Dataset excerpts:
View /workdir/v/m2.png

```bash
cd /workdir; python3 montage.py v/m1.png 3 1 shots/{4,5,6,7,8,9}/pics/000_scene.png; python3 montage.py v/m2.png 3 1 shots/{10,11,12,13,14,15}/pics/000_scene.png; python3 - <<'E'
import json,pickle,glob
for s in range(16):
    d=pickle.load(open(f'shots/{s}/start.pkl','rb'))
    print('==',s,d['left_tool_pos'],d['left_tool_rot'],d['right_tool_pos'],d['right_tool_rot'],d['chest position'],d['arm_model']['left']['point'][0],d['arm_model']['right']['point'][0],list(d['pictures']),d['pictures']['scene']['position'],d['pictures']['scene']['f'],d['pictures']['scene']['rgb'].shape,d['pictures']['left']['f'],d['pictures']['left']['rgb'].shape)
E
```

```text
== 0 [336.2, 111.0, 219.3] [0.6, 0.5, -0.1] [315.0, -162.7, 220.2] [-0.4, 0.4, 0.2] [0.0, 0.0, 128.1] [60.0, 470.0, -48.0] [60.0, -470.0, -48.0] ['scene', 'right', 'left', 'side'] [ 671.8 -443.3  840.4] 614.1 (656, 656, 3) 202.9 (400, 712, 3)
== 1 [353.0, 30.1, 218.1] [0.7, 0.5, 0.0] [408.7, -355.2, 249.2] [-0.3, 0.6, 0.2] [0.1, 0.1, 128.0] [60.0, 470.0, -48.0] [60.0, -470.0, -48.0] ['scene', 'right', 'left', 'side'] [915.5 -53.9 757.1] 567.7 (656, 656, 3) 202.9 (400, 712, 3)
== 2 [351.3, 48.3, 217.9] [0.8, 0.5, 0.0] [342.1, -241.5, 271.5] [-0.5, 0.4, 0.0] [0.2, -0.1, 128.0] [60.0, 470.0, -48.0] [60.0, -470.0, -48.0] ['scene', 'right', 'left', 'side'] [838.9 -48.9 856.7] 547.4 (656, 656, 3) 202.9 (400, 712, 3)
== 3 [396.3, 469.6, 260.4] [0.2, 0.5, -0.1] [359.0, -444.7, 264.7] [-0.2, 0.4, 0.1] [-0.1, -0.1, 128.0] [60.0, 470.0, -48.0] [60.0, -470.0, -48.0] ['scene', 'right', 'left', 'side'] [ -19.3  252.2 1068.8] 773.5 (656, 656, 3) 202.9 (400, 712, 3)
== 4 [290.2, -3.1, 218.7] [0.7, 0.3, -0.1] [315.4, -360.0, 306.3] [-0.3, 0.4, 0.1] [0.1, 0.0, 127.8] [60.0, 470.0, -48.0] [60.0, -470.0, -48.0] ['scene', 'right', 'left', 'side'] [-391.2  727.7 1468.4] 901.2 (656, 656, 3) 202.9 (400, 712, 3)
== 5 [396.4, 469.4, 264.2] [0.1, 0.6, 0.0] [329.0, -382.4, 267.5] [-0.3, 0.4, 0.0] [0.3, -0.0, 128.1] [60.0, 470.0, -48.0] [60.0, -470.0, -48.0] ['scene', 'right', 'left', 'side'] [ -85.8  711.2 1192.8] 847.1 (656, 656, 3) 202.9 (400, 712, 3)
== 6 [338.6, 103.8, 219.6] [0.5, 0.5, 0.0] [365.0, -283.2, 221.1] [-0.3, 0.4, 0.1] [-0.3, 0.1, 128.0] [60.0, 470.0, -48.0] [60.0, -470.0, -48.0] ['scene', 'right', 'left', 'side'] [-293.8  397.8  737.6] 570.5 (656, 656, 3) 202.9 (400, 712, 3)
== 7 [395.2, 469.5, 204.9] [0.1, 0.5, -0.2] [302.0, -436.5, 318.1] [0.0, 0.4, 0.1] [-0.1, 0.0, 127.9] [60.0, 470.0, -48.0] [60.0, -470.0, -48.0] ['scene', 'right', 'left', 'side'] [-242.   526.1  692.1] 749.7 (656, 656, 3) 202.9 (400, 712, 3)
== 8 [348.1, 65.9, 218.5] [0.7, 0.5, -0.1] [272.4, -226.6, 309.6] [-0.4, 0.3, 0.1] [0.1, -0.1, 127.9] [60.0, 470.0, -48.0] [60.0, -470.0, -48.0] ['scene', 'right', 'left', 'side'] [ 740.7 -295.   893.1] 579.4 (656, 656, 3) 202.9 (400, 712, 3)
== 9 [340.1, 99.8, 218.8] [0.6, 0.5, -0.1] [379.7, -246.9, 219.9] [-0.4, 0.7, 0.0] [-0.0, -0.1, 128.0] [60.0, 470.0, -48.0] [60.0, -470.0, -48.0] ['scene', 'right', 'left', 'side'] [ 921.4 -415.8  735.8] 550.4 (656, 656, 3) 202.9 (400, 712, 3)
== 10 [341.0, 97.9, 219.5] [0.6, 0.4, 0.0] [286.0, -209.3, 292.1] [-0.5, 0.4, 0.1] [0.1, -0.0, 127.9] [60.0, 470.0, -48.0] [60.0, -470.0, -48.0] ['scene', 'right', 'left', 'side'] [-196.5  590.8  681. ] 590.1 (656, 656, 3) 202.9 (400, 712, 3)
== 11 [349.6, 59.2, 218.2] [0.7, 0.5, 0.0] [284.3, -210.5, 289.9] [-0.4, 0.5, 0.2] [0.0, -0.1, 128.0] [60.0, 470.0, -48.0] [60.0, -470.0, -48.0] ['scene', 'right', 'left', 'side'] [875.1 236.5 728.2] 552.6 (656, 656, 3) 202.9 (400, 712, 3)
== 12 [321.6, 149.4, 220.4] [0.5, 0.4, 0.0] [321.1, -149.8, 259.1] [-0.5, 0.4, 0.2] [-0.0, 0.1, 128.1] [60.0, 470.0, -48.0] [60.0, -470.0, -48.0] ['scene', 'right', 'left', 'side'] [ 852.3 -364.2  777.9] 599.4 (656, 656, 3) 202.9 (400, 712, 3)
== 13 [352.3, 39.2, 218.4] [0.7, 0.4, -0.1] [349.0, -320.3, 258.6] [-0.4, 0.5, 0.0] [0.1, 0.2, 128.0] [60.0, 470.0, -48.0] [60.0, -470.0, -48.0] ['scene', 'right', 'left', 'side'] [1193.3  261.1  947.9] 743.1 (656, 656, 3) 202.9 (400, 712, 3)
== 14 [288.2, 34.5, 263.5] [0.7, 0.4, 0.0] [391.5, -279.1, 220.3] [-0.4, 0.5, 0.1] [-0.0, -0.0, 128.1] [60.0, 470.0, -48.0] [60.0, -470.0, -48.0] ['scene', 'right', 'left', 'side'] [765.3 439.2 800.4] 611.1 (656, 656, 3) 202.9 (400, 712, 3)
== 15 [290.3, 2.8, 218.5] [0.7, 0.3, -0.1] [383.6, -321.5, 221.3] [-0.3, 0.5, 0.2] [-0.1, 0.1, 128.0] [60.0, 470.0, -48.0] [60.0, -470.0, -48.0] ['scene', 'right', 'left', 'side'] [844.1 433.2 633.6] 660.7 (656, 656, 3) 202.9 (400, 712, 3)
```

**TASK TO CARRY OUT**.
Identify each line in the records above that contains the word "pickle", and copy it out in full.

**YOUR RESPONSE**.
import json,pickle,glob
    d=pickle.load(open(f'shots/{s}/start.pkl','rb'))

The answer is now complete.